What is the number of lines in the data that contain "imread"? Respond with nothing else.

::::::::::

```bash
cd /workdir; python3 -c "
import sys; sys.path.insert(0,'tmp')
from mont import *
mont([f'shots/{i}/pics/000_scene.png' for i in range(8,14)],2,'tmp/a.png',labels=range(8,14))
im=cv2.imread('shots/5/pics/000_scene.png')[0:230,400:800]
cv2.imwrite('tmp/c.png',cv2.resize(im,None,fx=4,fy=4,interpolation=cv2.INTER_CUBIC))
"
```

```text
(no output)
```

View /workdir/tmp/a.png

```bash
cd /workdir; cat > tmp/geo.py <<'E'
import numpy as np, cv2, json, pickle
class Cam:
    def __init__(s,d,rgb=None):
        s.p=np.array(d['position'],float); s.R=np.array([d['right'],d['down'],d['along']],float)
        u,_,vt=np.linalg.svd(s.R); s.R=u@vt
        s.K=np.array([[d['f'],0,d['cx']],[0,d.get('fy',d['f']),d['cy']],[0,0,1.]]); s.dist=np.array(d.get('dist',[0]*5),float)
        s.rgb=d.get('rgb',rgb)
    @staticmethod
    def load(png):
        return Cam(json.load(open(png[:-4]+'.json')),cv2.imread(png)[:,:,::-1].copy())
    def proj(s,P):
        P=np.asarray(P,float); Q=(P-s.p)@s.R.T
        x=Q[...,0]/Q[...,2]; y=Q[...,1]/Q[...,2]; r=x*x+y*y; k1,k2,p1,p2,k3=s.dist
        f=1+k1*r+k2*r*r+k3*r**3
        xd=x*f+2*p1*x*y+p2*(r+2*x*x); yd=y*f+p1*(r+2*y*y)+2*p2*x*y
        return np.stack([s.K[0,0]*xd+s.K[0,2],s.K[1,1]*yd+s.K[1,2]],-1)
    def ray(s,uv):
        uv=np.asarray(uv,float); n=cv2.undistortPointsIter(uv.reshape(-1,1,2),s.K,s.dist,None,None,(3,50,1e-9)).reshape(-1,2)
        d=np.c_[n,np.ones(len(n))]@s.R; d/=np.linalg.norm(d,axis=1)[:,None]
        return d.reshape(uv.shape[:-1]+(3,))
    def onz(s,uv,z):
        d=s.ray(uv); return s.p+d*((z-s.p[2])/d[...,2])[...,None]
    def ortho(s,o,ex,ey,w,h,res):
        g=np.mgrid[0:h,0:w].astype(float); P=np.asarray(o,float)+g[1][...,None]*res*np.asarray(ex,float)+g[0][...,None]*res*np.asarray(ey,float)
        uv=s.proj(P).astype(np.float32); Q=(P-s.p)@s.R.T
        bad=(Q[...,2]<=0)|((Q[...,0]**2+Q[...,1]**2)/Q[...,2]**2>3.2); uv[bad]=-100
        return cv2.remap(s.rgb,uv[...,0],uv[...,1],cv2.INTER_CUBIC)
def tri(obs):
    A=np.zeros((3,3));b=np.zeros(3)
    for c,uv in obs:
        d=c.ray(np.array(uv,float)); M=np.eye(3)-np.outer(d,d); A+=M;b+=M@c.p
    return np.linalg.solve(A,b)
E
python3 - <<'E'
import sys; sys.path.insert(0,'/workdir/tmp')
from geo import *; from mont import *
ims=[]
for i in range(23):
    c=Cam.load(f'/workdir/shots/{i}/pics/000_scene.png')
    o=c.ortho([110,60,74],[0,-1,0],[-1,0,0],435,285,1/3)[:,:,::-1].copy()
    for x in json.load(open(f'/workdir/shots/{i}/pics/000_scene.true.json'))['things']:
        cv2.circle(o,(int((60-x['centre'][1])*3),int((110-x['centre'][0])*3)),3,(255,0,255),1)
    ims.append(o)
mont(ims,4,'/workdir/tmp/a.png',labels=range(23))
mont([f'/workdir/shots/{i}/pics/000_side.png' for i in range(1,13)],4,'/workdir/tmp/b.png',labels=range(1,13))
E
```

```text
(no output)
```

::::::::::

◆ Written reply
2